The XP-100 was later changed to include a longer barrel and, in some versions, a rear grip stock. Stocks were changed to fiberglass or wood, including laminated wood. A multitude of short action cartridges were offered as well.

In IHMSA competition the rush to knock over the 50-pound rams at 200 yards inspired some crazy stuff. I once shot an XP-100 in a shortened .458 Winchester Magnum. The guy developed it for IHMSA competition, but the recoil was brutal and I don’t remember ever seeing his name on the winner’s list.

The XP-100 was based on the Model 600 rifle action and was very accurate, dominating the IHMSA open class. In response to the competition demands Remington offered it in a couple of BR style cartridges with no factory ammo available, trusting the consumer to manage handloading.

The XP-100 also fed the growing handgun hunting market in the late 1990s. It could easily handle modern, high pressure rifle cartridges and was appropriate for hunting just about anything on earth. In the right cartridge it could reach well into long range territory.  I once shot an Alabama whitetail with my .260 Remington rear-grip XP-100 that would have been a very long shot even for a rifle.

Many companies copied the bolt action concept in an attempt to cash in, with Weatherby and Savage springing to mind.
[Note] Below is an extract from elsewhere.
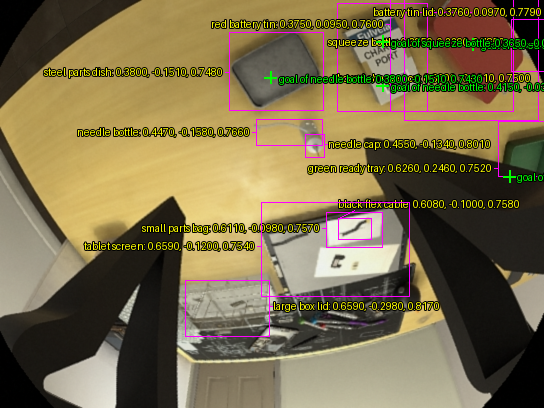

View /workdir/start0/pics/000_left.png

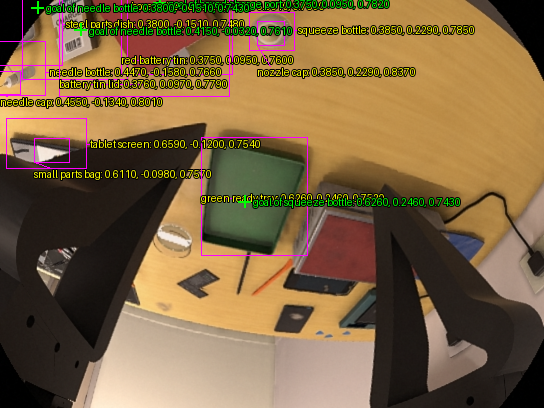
More recently, Nosler introduced a version as well.

I have a few XP-100 handguns and have taken a lot of game with them, but I never was able to find one of the original short barrel .221 Fireball that I could afford. My story on that is simple. By the time I was out of high school and working so I could afford one I had become a “sophisticated gun guy” who knew it all and I decided it was a foolish pistol, designed for foolish children. Decades later I grew to understand how foolish I was in those years, but the gun had attained collector’s status by then and the price grew well past what I wanted to pay.

Still, The XP-100 changed the world by introducing and perfecting the concept of high-performance, long-range handguns.